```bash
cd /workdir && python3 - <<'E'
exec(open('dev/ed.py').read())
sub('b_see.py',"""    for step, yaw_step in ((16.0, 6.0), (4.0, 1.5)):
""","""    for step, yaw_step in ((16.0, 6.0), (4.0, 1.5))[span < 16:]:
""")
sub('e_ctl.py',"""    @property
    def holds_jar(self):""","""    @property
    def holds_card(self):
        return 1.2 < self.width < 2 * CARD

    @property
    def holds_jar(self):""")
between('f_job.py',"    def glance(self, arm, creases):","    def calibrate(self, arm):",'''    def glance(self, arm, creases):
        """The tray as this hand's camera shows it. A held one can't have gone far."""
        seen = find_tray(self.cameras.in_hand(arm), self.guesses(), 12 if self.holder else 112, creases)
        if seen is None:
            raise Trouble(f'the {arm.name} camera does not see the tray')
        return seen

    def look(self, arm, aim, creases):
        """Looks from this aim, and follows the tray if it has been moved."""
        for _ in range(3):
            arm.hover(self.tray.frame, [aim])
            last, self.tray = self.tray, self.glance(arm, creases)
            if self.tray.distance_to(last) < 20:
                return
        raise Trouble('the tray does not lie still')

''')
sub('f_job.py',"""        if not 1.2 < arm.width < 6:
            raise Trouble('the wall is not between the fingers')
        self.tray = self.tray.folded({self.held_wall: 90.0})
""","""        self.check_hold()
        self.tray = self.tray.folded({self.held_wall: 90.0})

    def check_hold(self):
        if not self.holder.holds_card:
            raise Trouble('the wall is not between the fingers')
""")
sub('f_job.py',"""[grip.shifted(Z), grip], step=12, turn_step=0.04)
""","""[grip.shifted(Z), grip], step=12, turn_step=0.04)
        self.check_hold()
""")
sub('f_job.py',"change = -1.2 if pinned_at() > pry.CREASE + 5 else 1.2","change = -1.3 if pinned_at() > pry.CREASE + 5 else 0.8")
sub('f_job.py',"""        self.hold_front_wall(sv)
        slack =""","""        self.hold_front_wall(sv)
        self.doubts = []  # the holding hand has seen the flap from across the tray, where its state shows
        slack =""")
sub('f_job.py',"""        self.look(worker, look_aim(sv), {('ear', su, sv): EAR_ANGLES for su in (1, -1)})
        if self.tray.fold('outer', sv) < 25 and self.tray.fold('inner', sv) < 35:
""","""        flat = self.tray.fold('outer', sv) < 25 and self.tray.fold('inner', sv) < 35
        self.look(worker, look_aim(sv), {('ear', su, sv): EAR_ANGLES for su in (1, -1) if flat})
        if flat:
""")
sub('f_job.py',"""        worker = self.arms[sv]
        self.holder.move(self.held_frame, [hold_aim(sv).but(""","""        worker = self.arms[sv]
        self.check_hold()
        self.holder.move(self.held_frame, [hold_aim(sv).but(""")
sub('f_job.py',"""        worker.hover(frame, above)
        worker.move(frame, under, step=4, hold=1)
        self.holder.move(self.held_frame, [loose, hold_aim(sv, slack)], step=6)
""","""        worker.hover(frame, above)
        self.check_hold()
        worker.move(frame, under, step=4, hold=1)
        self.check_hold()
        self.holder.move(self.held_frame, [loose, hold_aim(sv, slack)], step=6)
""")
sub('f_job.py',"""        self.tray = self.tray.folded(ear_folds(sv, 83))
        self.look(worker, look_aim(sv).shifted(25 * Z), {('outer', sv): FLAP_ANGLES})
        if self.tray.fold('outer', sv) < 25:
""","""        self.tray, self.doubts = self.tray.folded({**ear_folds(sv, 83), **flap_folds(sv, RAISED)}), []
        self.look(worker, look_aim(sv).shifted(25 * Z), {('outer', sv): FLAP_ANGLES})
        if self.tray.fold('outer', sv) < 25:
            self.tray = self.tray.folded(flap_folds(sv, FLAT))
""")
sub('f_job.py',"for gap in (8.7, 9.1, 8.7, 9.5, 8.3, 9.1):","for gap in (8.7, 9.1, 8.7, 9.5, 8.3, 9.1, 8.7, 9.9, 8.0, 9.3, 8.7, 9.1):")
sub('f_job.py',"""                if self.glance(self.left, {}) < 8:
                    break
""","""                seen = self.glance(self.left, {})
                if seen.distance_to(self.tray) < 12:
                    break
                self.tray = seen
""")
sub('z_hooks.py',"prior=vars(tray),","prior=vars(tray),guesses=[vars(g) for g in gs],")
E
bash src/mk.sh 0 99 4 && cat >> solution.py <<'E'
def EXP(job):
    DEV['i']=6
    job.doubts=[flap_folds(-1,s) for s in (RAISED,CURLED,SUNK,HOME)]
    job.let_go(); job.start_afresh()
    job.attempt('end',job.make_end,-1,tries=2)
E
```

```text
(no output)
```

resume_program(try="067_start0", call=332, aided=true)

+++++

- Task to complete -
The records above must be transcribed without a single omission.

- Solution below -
```bash
cd /workdir && python3 - <<'E'
exec(open('dev/ed.py').read())
sub('b_see.py',"""    for step, yaw_step in ((16.0, 6.0), (4.0, 1.5)):
""","""    for step, yaw_step in ((16.0, 6.0), (4.0, 1.5))[span < 16:]:
""")
sub('e_ctl.py',"""    @property
    def holds_jar(self):""","""    @property
    def holds_card(self):
        return 1.2 < self.width < 2 * CARD

    @property
    def holds_jar(self):""")
between('f_job.py',"    def glance(self, arm, creases):","    def calibrate(self, arm):",'''    def glance(self, arm, creases):
        """The tray as this hand's camera shows it. A held one can't have gone far."""
        seen = find_tray(self.cameras.in_hand(arm), self.guesses(), 12 if self.holder else 112, creases)
        if seen is None:
            raise Trouble(f'the {arm.name} camera does not see the tray')
        return seen

    def look(self, arm, aim, creases):
        """Looks from this aim, and follows the tray if it has been moved."""
        for _ in range(3):
            arm.hover(self.tray.frame, [aim])
            last, self.tray = self.tray, self.glance(arm, creases)
            if self.tray.distance_to(last) < 20:
                return
        raise Trouble('the tray does not lie still')

''')
sub('f_job.py',"""        if not 1.2 < arm.width < 6:
            raise Trouble('the wall is not between the fingers')
        self.tray = self.tray.folded({self.held_wall: 90.0})
""","""        self.check_hold()
        self.tray = self.tray.folded({self.held_wall: 90.0})

    def check_hold(self):
        if not self.holder.holds_card:
            raise Trouble('the wall is not between the fingers')
""")
sub('f_job.py',"""[grip.shifted(Z), grip], step=12, turn_step=0.04)
""","""[grip.shifted(Z), grip], step=12, turn_step=0.04)
        self.check_hold()
""")
sub('f_job.py',"change = -1.2 if pinned_at() > pry.CREASE + 5 else 1.2","change = -1.3 if pinned_at() > pry.CREASE + 5 else 0.8")
sub('f_job.py',"""        self.hold_front_wall(sv)
        slack =""","""        self.hold_front_wall(sv)
        self.doubts = []  # the holding hand has seen the flap from across the tray, where its state shows
        slack =""")
sub('f_job.py',"""        self.look(worker, look_aim(sv), {('ear', su, sv): EAR_ANGLES for su in (1, -1)})
        if self.tray.fold('outer', sv) < 25 and self.tray.fold('inner', sv) < 35:
""","""        flat = self.tray.fold('outer', sv) < 25 and self.tray.fold('inner', sv) < 35
        self.look(worker, look_aim(sv), {('ear', su, sv): EAR_ANGLES for su in (1, -1) if flat})
        if flat:
""")
sub('f_job.py',"""        worker = self.arms[sv]
        self.holder.move(self.held_frame, [hold_aim(sv).but(""","""        worker = self.arms[sv]
        self.check_hold()
        self.holder.move(self.held_frame, [hold_aim(sv).but(""")
sub('f_job.py',"""        worker.hover(frame, above)
        worker.move(frame, under, step=4, hold=1)
        self.holder.move(self.held_frame, [loose, hold_aim(sv, slack)], step=6)
""","""        worker.hover(frame, above)
        self.check_hold()
        worker.move(frame, under, step=4, hold=1)
        self.check_hold()
        self.holder.move(self.held_frame, [loose, hold_aim(sv, slack)], step=6)
""")
sub('f_job.py',"""        self.tray = self.tray.folded(ear_folds(sv, 83))
        self.look(worker, look_aim(sv).shifted(25 * Z), {('outer', sv): FLAP_ANGLES})
        if self.tray.fold('outer', sv) < 25:
""","""        self.tray, self.doubts = self.tray.folded({**ear_folds(sv, 83), **flap_folds(sv, RAISED)}), []
        self.look(worker, look_aim(sv).shifted(25 * Z), {('outer', sv): FLAP_ANGLES})
        if self.tray.fold('outer', sv) < 25:
            self.tray = self.tray.folded(flap_folds(sv, FLAT))
""")
sub('f_job.py',"for gap in (8.7, 9.1, 8.7, 9.5, 8.3, 9.1):","for gap in (8.7, 9.1, 8.7, 9.5, 8.3, 9.1, 8.7, 9.9, 8.0, 9.3, 8.7, 9.1):")
sub('f_job.py',"""                if self.glance(self.left, {}) < 8:
                    break
""","""                seen = self.glance(self.left, {})
                if seen.distance_to(self.tray) < 12:
                    break
                self.tray = seen
""")
sub('z_hooks.py',"prior=vars(tray),","prior=vars(tray),guesses=[vars(g) for g in gs],")
E
bash src/mk.sh 0 99 4 && cat >> solution.py <<'E'
def EXP(job):
    DEV['i']=6
    job.doubts=[flap_folds(-1,s) for s in (RAISED,CURLED,SUNK,HOME)]
    job.let_go(); job.start_afresh()
    job.attempt('end',job.make_end,-1,tries=2)
E
```

```text
(no output)
```

resume_program(try="067_start0", call=332, aided=true)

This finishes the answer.